Zurich – Fischli Weiss: “Airports and Cars” at Galerie Eva Presenhuber Through July 11th, 2022

July 7th, 2022

Fischli Weiss, Untitled (Paris Air France) (1998), via Eva Presenhuber
Fischli Weiss, Untitled (Paris/Air France) (1998), via Eva Presenhuber

On view this month at Galerie Eva Presenhuber presents Airports and Cars, the gallery’s fourth exhibition by Peter Fischli and the late David Weiss. Fischli Weiss began the Airports series in 1987 and continued it for 25 years, a project that saw them repeatedly photograph and document the various scenes and landscapes of international airports, focusing on tarmacs and loading zones—the abstract-opaque logistical space, which passengers predominantly glimpse through panes of glass and see themselves detached from.

Fischli Weiss, Airports and Cars (Installation View), via Eva Presenhuber
Fischli Weiss, Airports and Cars (Installation View), via Eva Presenhuber

The works were formative in the continued evolution of the artists’ exploration of modernity, of the architectures and imagery of the modern world, and their interconnectivity with subtle emotional undertones. The first photographs were taken at a time when the notion of photography as art was gaining traction—partly due to the Düsseldorf School of Photography, members of which Fischli Weiss were in dialog. Artistic positions were established that presented documentary photographs as tableaus in exhibition spaces. Similarly, the Airports have a structural affinity to easel pictures in size and presentation. In its pictorial rhetoric and form of distribution, the Airports series can be linked to photographic projects of early conceptual art—such as Twentysix Gasoline Stations (1963) by Ed Ruscha or Homes for America (1966–1967) by Dan Graham.

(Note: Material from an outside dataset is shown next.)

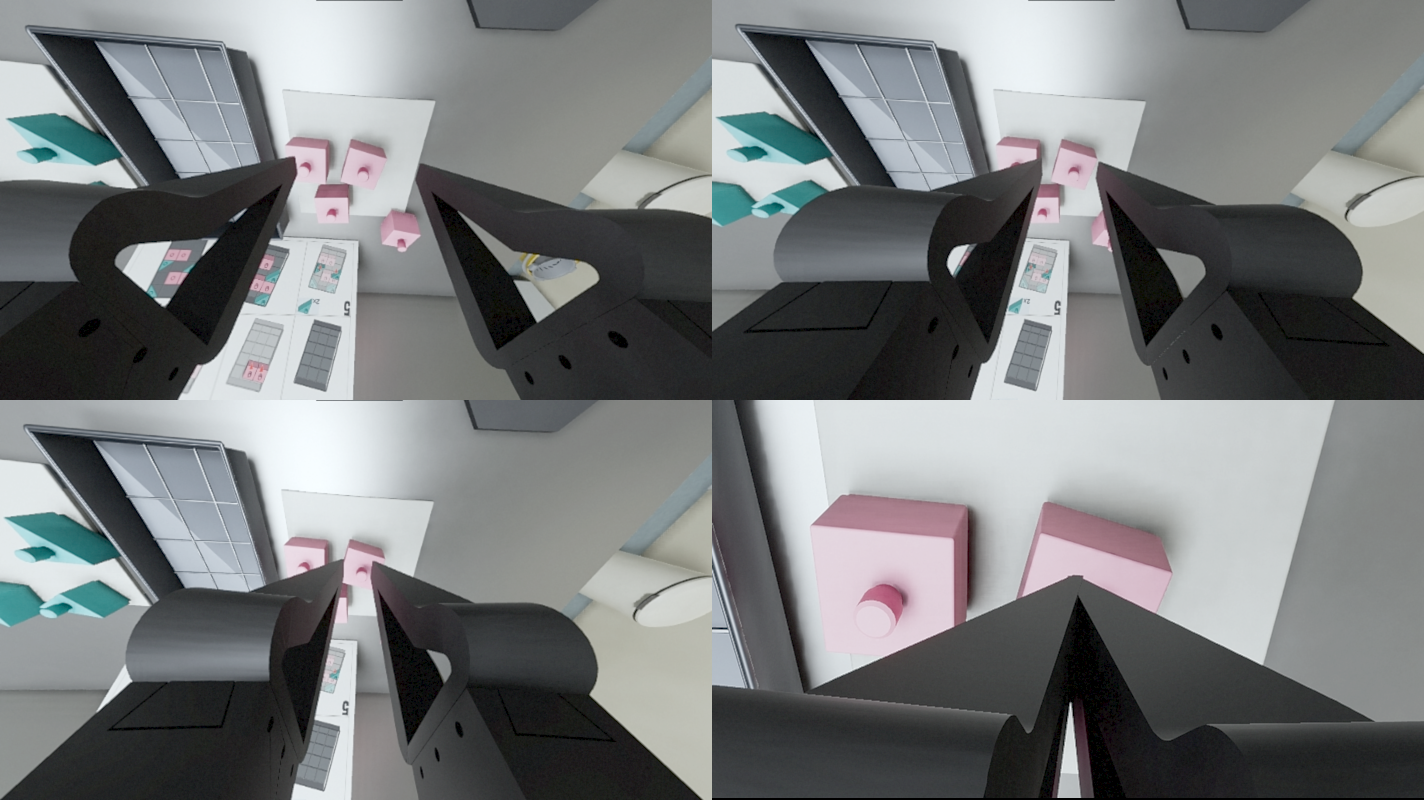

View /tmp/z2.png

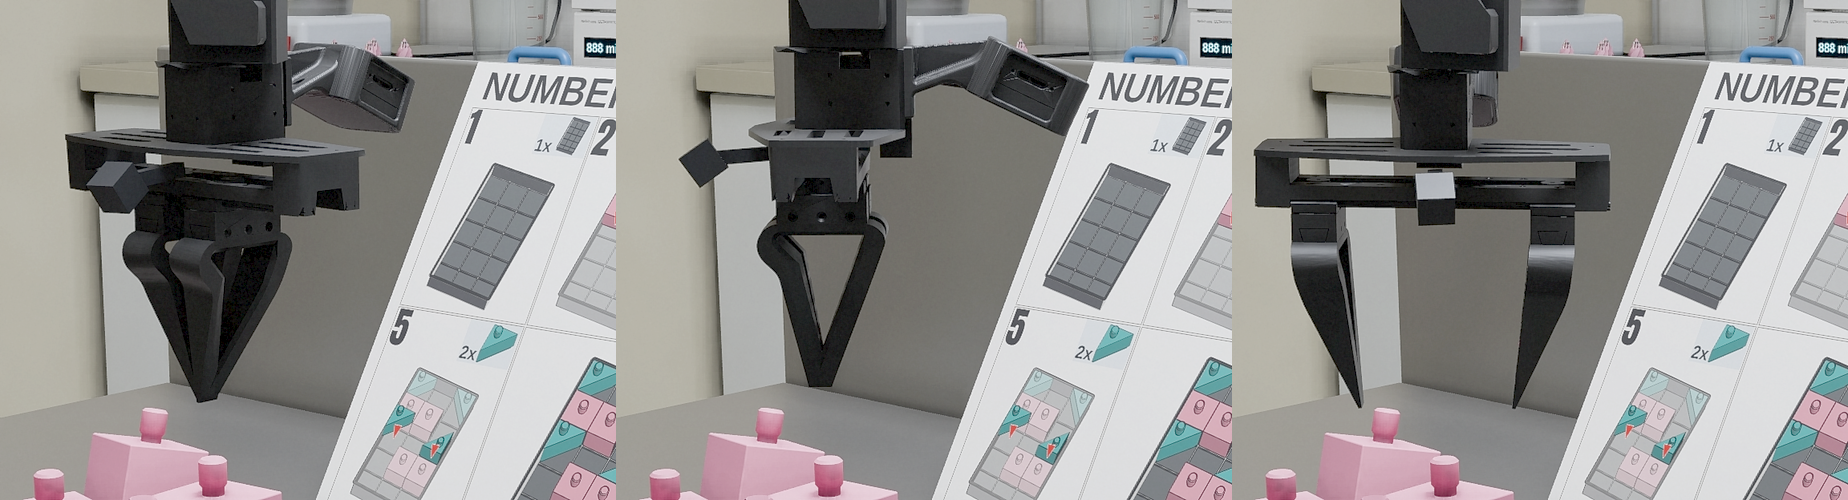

Fischli Weiss, Untitled (Paris) (1987), via Eva Presenhuber
Fischli Weiss, Untitled (Paris) (1987), via Eva Presenhuber

The Airports series seems to be the counterpart of the series of works titled Visible World and—as a historical source—tells of the changing social significance of flying. The project did span a generation. The ecology and mobility debates—but also the aviation industry itself—have changed considerably since the beginnings of the series of works. There are few aircrafts from discount airlines in the series, but some from airlines that went bankrupt in the 1990s. The first works were created at the end of the golden age of airlines in the post-war order when aviation was associated with worldly sophistication, national pride, and civilizational utopias rather than terrorism and global warming.

Fischli Weiss, Untitled (Airport) (2008), via Eva Presenhuber
Fischli Weiss, Untitled (Airport) (2008), via Eva Presenhuber

Cars underwent a similar symbolic metamorphosis and can be seen in many of the photographs in the exhibition, providing the viewer with  geographic and historical context. The Cars plaster sculptures do not reproduce specific models and are presented as isolated, prototypical fragments of the everyday order. This phenomena is presented without judgment; rather, there seems to be an emphatic turning towards these symbols of the “wrong life.” A small radio on a console plays content from a local station in a loop, conveying the impression of a specific, local reality—outside, beyond the gallery.

Fischli Weiss, Airports and Cars (Installation View), via Eva Presenhuber
Fischli Weiss, Airports and Cars (Installation View), via Eva Presenhuber

The works show architectural spaces that the anthropologist Marc Augé described as non-places in 1992. Airports, asylum centers, highways, and malls are considered by Augé to be the paradigmatic places of globalized late capitalism. They are transitory functional places and not historically evolved spaces. Non-places are determined by economic transactions and contractual relationships. They are highly regulated special legal zones. They form an anonymous, generic space in which the social identity of individuals and the experience of time dissolve. The artists have examined the airport in its moral-aesthetic ambivalence and also documented their own reality as internationally exhibiting artists. The art market—as well as the institutional art world—is closely linked to transit spaces and stands outside territorial ties. Galleries and museums can be described as part of the economy of non-places.

Exploring these notions of space, and as a result, portions of reality, as constructed, the show here underscores the subtle yet commanding philosophy of the pair.